I can't believe that you don't ask yourself: if this is distortion, what is doing the distorting??
Jan
A delay causes distortion? How. Your pics show nothing. This has gotten so ridicoulus its not even funny anymore.
He probably doesn't get that, it's surprising, but some otherwise quite knowledgeable people here seem to have a mental block about it.
My thoutghs:
If there is a topic with such a clear theme and target, it's very strange
(and sad) to me that there are a lot who only attacks the exploration with
the concept that a new thing is surely unneccasary and wrong in every way.
I admit that the new method is not yet fully developed (on the contrary), but
the common process (the team work) could be much more "open minded" and efficient:
for example trying to take it as a question, or as a possible new way of testing
and understand the original aim/approach assuming that there can be still some
new aspects during our common brain-storming exploration.
And I guess there is also some miscommunication around this FFT vs FCD issue:
FFT is a great way to analyze the output of an amplifier from a specific aspect
but it's definitely not ultimate regarding ultimate audio quality vs human hearing.
After a certain level it's only "just" 0.000x numbers which we all know doesn't
correlate with the human ear related audio quality and so maybe we should look
for new testing approaches and maybe we should look for new "domains", axes.
An intentionally silly example:
We could test our amplifiers based on their weight, right?
We could check how this result correlates with the subjective audio quality.
We could get the result that sometimes it does.
So we could go on and develop even more precise scales until the microgramms.
Please note that the measuring system and framework is complete and perfect,
and it contains everthing (at least from that very specific aspect it measures.)
But after a certain level it will be useless and we have to look for another
method which will correlate better with our human ear based perceptions.
Of course I dont have any hi-tech lab and proofs for this, but even so I am pretty sure
that our ears are (not perfect) but very good sensors (including our brains of course).
But I am also sure that it has a very special "priority list" with some special preferences.
Maybe there are some phenomanas that are subtle to a THD domain but extreme relevant to our hearing.
For example it can be that an amplifier with a same or worse THD can sound much better to our ears.
And exactly that's why we should keep going and try to find something new which represents our ear
sensitivites much better based on the same "electrical" environment but using completely different funds.
Maybe the THD domain is "fulfilled" years ago but we lost the contact with our final and uttermost goal.

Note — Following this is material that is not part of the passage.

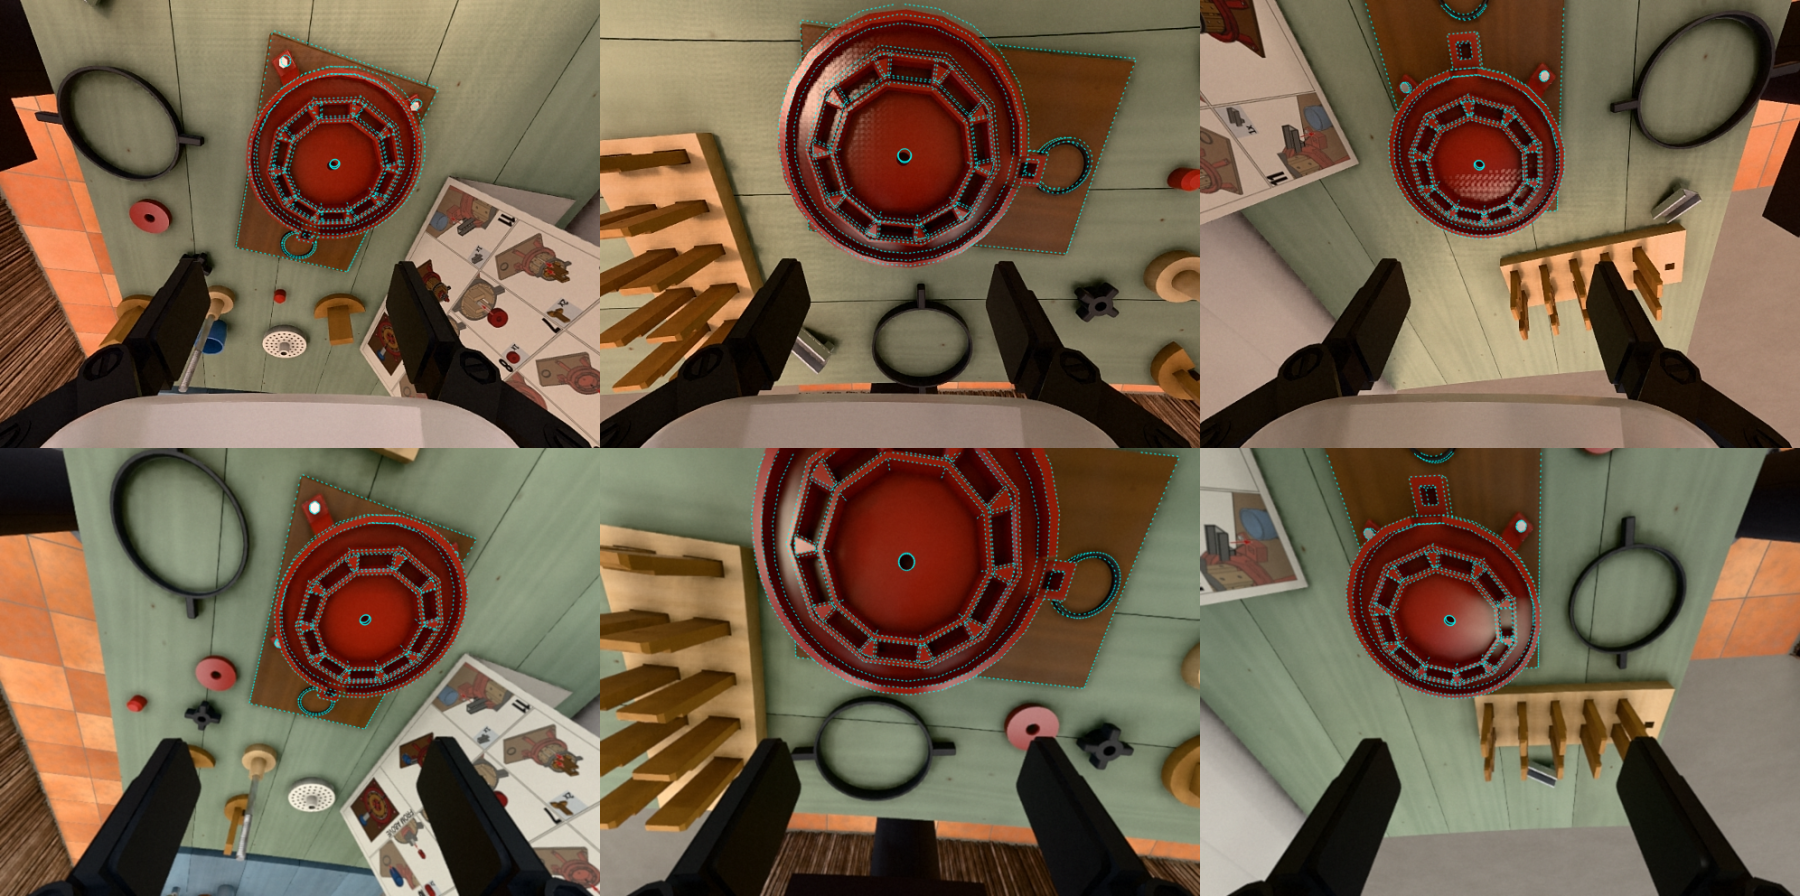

And once againg: why do you reject to use a "non-normal" and/or fast test signal as a probe?
We are now in "development mode" and not in the final "music listening mode".
These kind of test targets to magnify something that's there but "hides" with the normal test.
Like using UV light to show the germs which are always there yet are invisible even if you
use a perfect but "conventional" lightsource. The problem (distortion) can be similar: indirect.
The germs are invisble so we have to use special methods to get them visible directly.
You also could say: why to use UV lamps if we dont use them in our normal life..?
Beacuse we are blind and if we dont care still we can get sick.
And that's how a special transient test signal can help to bring
up somethings thats still hiding...
If there is a topic with such a clear theme and target, it's very strange
(and sad) to me that there are a lot who only attacks the exploration with
the concept that a new thing is surely unneccasary and wrong in every way.
I admit that the new method is not yet fully developed (on the contrary), but
the common process (the team work) could be much more "open minded" and efficient:
for example trying to take it as a question, or as a possible new way of testing
and understand the original aim/approach assuming that there can be still some
new aspects during our common brain-storming exploration.
And I guess there is also some miscommunication around this FFT vs FCD issue:
FFT is a great way to analyze the output of an amplifier from a specific aspect
but it's definitely not ultimate regarding ultimate audio quality vs human hearing.
After a certain level it's only "just" 0.000x numbers which we all know doesn't
correlate with the human ear related audio quality and so maybe we should look
for new testing approaches and maybe we should look for new "domains", axes.
An intentionally silly example:
We could test our amplifiers based on their weight, right?
We could check how this result correlates with the subjective audio quality.
We could get the result that sometimes it does.
So we could go on and develop even more precise scales until the microgramms.
Please note that the measuring system and framework is complete and perfect,
and it contains everthing (at least from that very specific aspect it measures.)
But after a certain level it will be useless and we have to look for another
method which will correlate better with our human ear based perceptions.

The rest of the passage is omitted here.